In classical music, the Milwaukee Symphony Orchestra’s performance of Mahler’s Fourth Symphony was a glimpse of a bright future under new music director Edo de Waart. And Present Music’s programs continued to break barriers and make contemporary art music interesting to growing audiences. PMs Milwaukee Art Museum concert, in which musicians played chamber pieces in various museum galleries, was a bit chaotic to manage, but paid off by creating some dazzling juxtapositions of sight and sound.

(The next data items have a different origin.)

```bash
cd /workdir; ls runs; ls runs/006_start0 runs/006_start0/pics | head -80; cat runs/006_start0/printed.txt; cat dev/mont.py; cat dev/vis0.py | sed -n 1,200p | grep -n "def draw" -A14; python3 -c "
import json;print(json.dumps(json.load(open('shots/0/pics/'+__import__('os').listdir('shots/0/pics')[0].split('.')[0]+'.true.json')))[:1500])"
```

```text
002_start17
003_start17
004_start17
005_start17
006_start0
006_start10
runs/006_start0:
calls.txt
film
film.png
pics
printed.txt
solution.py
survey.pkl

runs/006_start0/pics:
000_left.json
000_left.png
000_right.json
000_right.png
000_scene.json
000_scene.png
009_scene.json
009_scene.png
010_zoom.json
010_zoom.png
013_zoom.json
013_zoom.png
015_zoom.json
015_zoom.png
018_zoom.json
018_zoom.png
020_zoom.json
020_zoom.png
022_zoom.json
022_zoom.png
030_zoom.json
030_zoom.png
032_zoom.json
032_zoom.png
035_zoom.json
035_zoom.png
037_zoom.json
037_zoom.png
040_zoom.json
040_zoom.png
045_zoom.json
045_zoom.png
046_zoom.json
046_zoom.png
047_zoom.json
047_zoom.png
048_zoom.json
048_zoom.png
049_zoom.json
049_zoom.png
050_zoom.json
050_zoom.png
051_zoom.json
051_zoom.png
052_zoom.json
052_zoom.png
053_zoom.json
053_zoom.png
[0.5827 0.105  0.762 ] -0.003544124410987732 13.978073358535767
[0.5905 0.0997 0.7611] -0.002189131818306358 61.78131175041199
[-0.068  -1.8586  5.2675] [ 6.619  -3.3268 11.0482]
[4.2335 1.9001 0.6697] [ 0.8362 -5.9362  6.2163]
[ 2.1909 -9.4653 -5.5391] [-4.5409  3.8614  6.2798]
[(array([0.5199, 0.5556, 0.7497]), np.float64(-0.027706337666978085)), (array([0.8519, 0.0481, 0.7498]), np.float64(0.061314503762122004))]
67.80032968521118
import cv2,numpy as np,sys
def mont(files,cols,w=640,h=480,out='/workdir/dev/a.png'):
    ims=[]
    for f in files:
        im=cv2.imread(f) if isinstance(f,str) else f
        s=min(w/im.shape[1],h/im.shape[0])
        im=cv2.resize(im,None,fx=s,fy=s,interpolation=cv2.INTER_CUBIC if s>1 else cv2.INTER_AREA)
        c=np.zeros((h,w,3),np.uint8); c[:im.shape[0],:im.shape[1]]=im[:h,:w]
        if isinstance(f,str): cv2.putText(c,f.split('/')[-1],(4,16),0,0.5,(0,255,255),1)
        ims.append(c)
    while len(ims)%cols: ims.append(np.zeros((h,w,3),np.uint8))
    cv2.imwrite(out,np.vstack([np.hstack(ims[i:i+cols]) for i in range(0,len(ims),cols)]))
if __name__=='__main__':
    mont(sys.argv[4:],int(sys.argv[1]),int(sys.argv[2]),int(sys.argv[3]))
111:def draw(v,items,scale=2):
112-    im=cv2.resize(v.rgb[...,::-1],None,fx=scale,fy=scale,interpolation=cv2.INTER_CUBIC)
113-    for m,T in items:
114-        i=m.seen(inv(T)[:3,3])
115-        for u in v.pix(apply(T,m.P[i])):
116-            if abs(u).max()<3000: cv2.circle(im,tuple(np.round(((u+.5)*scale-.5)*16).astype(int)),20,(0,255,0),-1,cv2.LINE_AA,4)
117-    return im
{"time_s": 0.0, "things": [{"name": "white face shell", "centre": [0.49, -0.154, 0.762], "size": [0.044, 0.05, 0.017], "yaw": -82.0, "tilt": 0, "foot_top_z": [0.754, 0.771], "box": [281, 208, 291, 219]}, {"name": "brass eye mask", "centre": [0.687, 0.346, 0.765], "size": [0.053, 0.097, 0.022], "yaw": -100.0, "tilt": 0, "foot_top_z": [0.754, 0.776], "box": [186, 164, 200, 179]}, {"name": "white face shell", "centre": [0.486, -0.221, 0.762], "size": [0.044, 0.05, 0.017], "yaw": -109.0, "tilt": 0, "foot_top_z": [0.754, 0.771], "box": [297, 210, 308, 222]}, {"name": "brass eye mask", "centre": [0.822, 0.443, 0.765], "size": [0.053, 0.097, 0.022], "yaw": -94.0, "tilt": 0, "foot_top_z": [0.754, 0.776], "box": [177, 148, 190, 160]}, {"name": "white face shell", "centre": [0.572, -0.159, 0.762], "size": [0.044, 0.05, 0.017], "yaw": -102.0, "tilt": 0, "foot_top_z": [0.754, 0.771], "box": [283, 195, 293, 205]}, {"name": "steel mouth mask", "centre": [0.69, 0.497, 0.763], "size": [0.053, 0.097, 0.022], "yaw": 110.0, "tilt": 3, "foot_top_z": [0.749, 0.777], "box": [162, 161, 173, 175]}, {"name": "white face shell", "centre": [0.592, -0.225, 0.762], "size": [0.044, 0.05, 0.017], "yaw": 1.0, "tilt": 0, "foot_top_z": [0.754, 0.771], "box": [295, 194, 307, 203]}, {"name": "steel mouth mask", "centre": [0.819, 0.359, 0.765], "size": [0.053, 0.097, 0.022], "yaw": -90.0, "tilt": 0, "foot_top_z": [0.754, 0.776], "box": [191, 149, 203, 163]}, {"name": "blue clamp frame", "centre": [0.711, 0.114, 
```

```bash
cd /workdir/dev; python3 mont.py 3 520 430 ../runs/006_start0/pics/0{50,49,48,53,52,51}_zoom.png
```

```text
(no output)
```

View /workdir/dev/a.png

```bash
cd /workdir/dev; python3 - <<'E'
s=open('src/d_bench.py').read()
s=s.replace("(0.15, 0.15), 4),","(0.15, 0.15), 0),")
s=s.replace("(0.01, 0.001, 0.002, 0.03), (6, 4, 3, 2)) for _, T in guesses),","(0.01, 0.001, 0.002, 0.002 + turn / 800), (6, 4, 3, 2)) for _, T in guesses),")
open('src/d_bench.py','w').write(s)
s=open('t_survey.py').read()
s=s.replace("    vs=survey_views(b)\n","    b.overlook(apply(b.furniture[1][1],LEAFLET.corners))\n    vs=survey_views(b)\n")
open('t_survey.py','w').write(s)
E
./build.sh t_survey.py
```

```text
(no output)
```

In art, the big news was the growth of innovative new galleries. White Whale, The Portrait Society, Borg-Ward, The Armoury and Spackle joined The Green Gallery, P
aper Boat and other more established venues to provide a great network for artists and audiences interested in emerging, out-of-the-box work. With the release of Handmade Nation, her documentary film and book about the DIY art movement, Paper Boat’s Faythe Levine continued to gain national attention as an “Ambassador of Do-It-Yourself.” Among the big kids on the block, my favorite shows were the MAM’s Act/React, a tech-heavy, interactive show that had a surprising amount of heart and soul. And the Haggerty Museum’s retrospective of Stephen Shore’s photographs, an eye-opening testament to one of America’s great masters.
And it’s appropriate to also talk about the Milwaukee “film scene,” even in the absence of the Milwaukee International Film Festival. This year, Chris Smith’s star continued to rise
with the theatrical release of The Pool, his beautiful drama that played at the MIFF in September of 2007. The film won several awards on the festival circuit, and it prompted the Museum of Modern Art to feature Smith in a career retrospective.
Even after the collapse of the MIFF, former Artistic Director Jonathan Jackson continued it mission with a new organization, Milwaukee Film, which sponsored several memorable screenings in the fall, including Song Sung Blue, Greg Kohs’ award-winning documentary about local music duo Thunder & Lightning; and The Milwaukee Show, an evening of locally-produced shorts.
And UWM’s Union Theatre kept Milwaukee tuned in to the increasing growth of the independent film scene. With major theater chains like Landmark and Marcus continued focus on big-studio Hollywood product, it was the Union Theatre that brought us several of the notable indie releases of 2008, including Gus Van Sant’s Paranoid Park, Guy Maddin’s My Winnipeg, Aleksander Sokurov’s Alexandra, and Wong Kar-Wai’s My Blueberry Nights, Nina Davenport’s Operation Filmmaker, Hou Hsiao-hsien’s Flight of the Red Balloon, and the acclaimed Katrina documentary Trouble the Water. If you’re looking for movies that are likely to populate critics list at the end of 2009, check the Union Theatre Calendar first.